История публицистики. Риторика
Ю.Г. Бит-Юнан
Образ В.С. Гроссмана в публицистике А.И. Солженицына 1970-х гг.
Автор статьи изучает характер упоминаний о В.С. Гроссмане в публицистике А.И. Солженицына 1970-х гг. Исследователь доказывает, что семантику и прагматику суждений Солженицына можно описать, только сопоставив их со свидетельствами в других источниках.
Ключевые слова: В.С. Гроссман, А.И. Солженицын, публицистика, мемуары, критика, рецепция.
В словарных статьях советского периода, посвященных жизни и творчеству В.С. Гроссмана, много недосказанности. Там нет упоминаний о намерениях Гроссмана сделать из романа «Степан Кольчугин» грандиозное эпическое произведение, которое должно было превзойти по объему и историческому охвату «Тихий Дон»1, ни слова не сказано о причинах критики романа «За правое дело» в советской прессе, как нет информации о том, что роман этот был-таки завершен2. Но кроме прочего, там скрыт сам характер литературного пути автора. А путь этот весьма драматичен и представляет собой интригу.
Как известно, 14 февраля 1961 г. рукописи романа «Жизнь и судьба» были арестованы, а спустя несколько лет некие микрофильмы, на которых был текст романа, оказались за границей. В 1975-1976 гг. в ряде эмигрантских журналов публиковались отдельные главы - в 1980 г. появилось книжное издание3. Если судить по немногочисленным рецензиям на книгу, критики долгое время не решались обсуждать роман, поскольку опасались за неприкосновенность авторитета А.И. Солженицына - литературного кумира русского зарубежья. Оправданны были те опасения
© Бит-Юнан Ю.Г., 2017
или нет, судить сложно, но бесспорно то, что популярность автора «Архипелага ГУЛАГ» была близка к фантастической, о чем свидетельствует 800-страничный индекс работ о нем4 (Гроссману о такой известности не приходилось и мечтать). Однако, несмотря на то что вслед за работами о Солженицыне уже появились работы об истории изучения Солженицына, до сих пор нет академической статьи, в которой было бы изучено отношение Солженицына к Гроссману. И это странно: проблема ведь была обозначена критиками. Подобная лакуна есть и в «гроссмановедении»: отзывы Гроссмана о Солженицыне не комментировались. Задача настоящей статьи -устранить эти пробелы.
* * *
Лично знавшие Гроссмана не раз утверждали, что тот восхищался А.П. Чеховым и Л.Н. Толстым5. Критики спорили о характере отражения горьковской традиции в сочинениях Гроссмана. Одни говорили, что он у пролетарского классика учился - другие обвиняли Гроссмана в том, что он подражал своему наставнику - причем далеко не всегда удачно6. Но одно оставалось бесспорным - литературный авторитет Горького оставался для Гроссмана непоколебим. Дочь Гроссмана упоминала о его дружбе с писателями менее известными, вроде М.А. Светлова7. Но в этом ряду никогда не появлялось имени Солженицына. С одной стороны, понять это нетрудно: Солженицын пришел в литературу в 1962 г., уже после ареста гроссмановского романа, поэтому их встреча была маловероятной. Гроссман был мастером военной прозы, а Солженицын - дебютантом, и проблематика его прозы была совершенно иной.

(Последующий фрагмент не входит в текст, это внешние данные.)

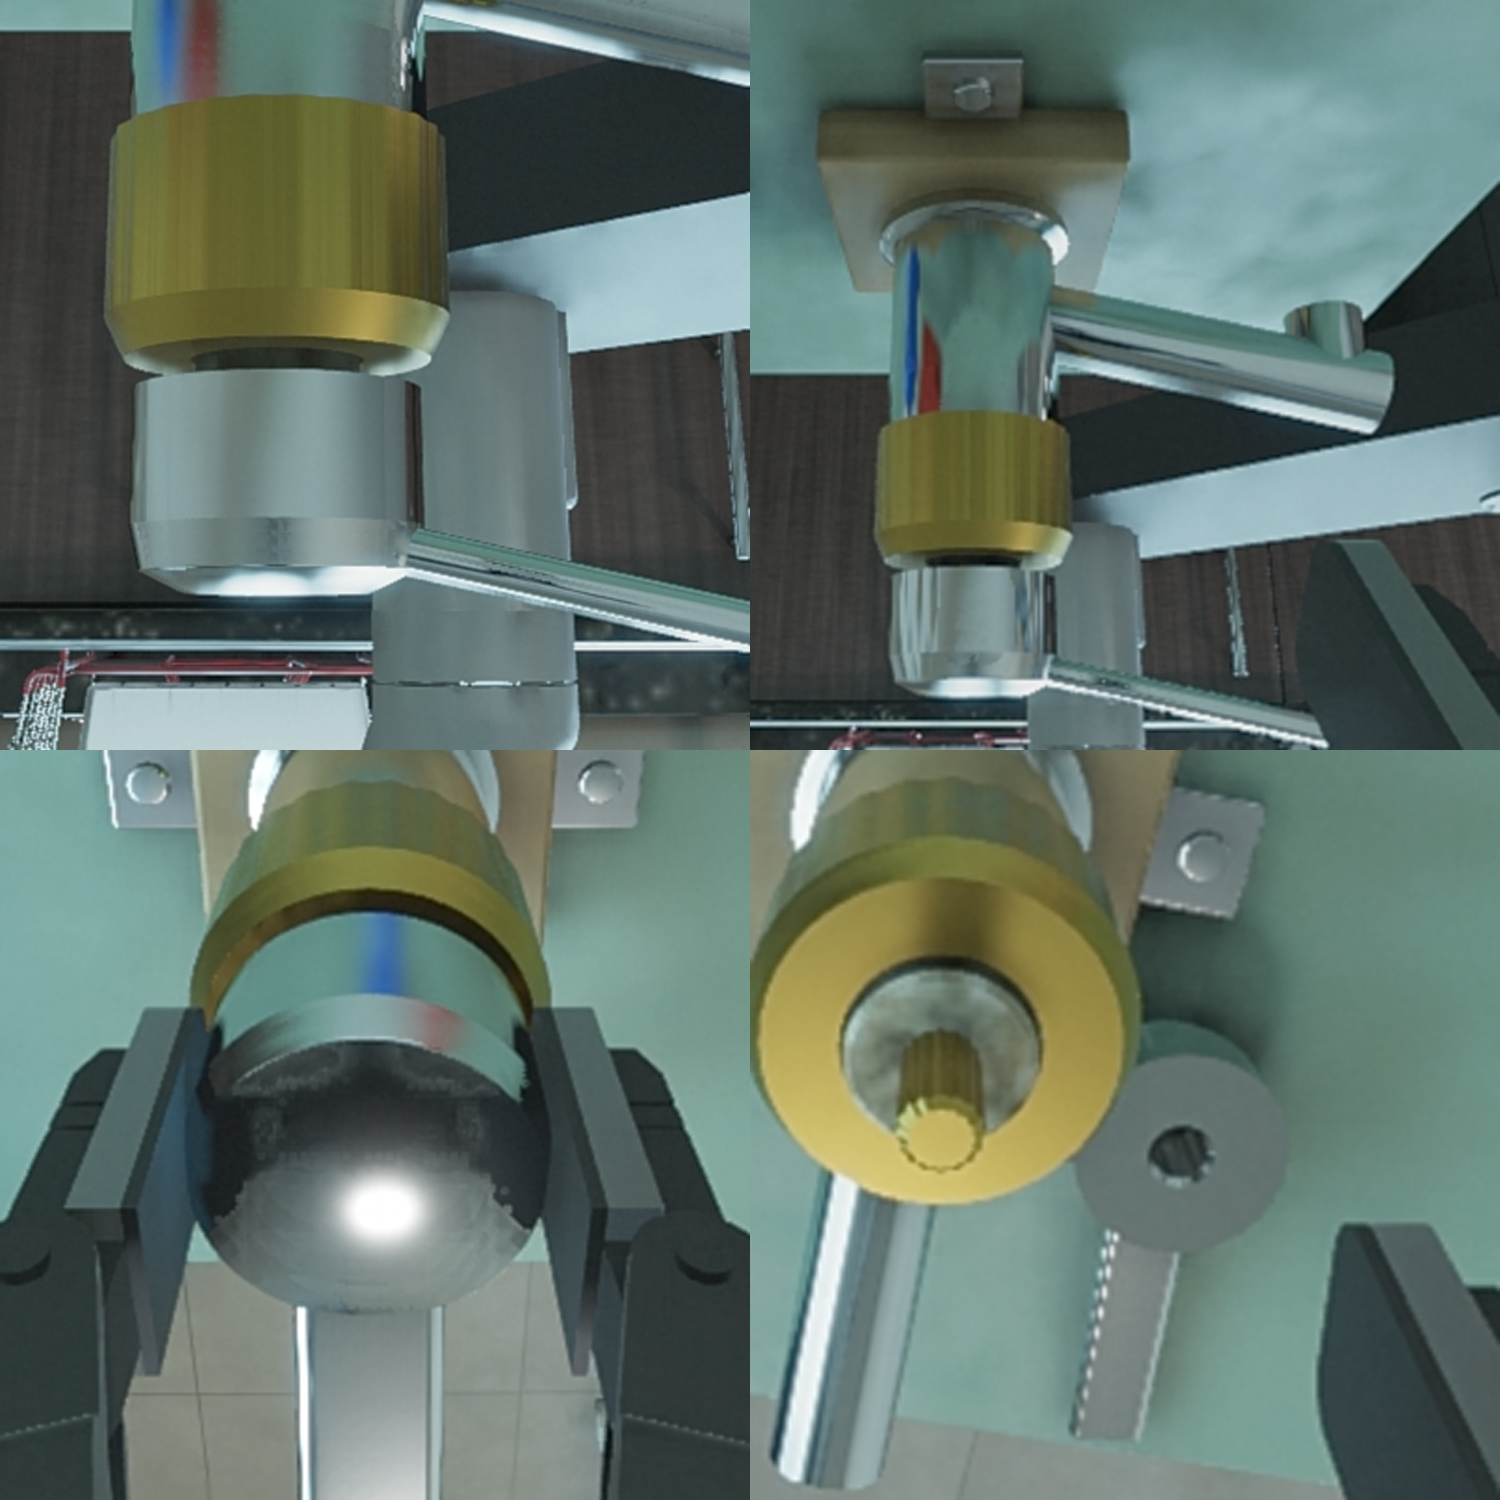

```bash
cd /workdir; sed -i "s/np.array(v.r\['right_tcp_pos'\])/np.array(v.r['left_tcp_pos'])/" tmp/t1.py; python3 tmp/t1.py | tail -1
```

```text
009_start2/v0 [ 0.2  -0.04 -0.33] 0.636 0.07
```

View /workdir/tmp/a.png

Сохранилось лишь два фрагмента воспоминаний, по которым можно судить о заочной симпатии Гроссмана к младшему товарищу. Первым об этом написал поэт и переводчик С.И. Липкин в мемуарах «Жизнь и судьба Василия Гроссмана»: «Однажды он позвал меня к себе и с ликованием, неожиданным для меня, дал мне рукопись. Это был рассказ, напечатанный с одним интервалом на папиросной бумаге. Имени автора не было, рассказ был озаглавлен каторжным номером зека. Я сел читать - и не мог ни на миг оторваться от этих тоненьких помятых страничек. Читал с восторгом и болью. Гроссман то и дело подходил ко мне, заглядывал в глаза, восторгался моим восторгом. То был "Один день Ивана Денисовича". Гроссман говорил: "Ты понимаешь, вдруг там, в загробном мире, в каторжном гноище рождается писатель. И не просто писатель, а зрелый, огромный талант. Кто у нас равен ему?"»8.
Как то обычно бывает с мемуарами Липкина, они не столько дают ответы, сколько порождают вопросы. В частности, непонятно, откуда у Гроссмана взялся будущий «Один день Ивана Денисовича». Зато приводились детали драматичного свойства: текст был отпечатан «на папиросной бумаге», а «странички» были «помяты». Это, видимо, должно было служить намеком на то, что копия с не легализованного еще текста была так же снята незаконно, утайкой. Печатали на чем пришлось.
Липкин продолжает: «О Солженицыне более подробно Гроссман узнал от сотрудницы "Нового мира" Анны Самойловны Берзер. Он почему-то ждал, что Солженицын придет к нему, хотел встречи с ним. Но им так и не суждено было встретиться».
Менее подробно, но еще более эмоционально и проникновенно писала об уважении Гроссмана к Солженицыну сама А.С. Берзер. Она вспоминала, что, даже находясь в онкологическом диспансере, Гроссман «очень часто» спрашивал: «Как Солженицын?»9. И далее:
«Появление его встретил восторженно.
- Изумительная вещь, - сказал он».
Примечательна еще одна деталь в воспоминаниях Берзер: «Все годы, что я работала в редакции, я носила рукописи в прозрачной "авоське". И Солженицына, и всякую муру - "авоська" была одна». Следовательно, можно предположить, что именно от Берзер Гроссман и получил рукописи «Щ-854». Можно также было бы предположить, поверив Липкину, что Гроссман не случайно надеялся на встречу с Солженицыным, коль скоро между ними был посредник. Однако это уже область слабых предположений. И, к сожалению,
этим ограничивается наше знание.
* * *
Гораздо плодороднее другая сторона вопроса - отношение Солженицына к Гроссману.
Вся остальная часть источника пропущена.